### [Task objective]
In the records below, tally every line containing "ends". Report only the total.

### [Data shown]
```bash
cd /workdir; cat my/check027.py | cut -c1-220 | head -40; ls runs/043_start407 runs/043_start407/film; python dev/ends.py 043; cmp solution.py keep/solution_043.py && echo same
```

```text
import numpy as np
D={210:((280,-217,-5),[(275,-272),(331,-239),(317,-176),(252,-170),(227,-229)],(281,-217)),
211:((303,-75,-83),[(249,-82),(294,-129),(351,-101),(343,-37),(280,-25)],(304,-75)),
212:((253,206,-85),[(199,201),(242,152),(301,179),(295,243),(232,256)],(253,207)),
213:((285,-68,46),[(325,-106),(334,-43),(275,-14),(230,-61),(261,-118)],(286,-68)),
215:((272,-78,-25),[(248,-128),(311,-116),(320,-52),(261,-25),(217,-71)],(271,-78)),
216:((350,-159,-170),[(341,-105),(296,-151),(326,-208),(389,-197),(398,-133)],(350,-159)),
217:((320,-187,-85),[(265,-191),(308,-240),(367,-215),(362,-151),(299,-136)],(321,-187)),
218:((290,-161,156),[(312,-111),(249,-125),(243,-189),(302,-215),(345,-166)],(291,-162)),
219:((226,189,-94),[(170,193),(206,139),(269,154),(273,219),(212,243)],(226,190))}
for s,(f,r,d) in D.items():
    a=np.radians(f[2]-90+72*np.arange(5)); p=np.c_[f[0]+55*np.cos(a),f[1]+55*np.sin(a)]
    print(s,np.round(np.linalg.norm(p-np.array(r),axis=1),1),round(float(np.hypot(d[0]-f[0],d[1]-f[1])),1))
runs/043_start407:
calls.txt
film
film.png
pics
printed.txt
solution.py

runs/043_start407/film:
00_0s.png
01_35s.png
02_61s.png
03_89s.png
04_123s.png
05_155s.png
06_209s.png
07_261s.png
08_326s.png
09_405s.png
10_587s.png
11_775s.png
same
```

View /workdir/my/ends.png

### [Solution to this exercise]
2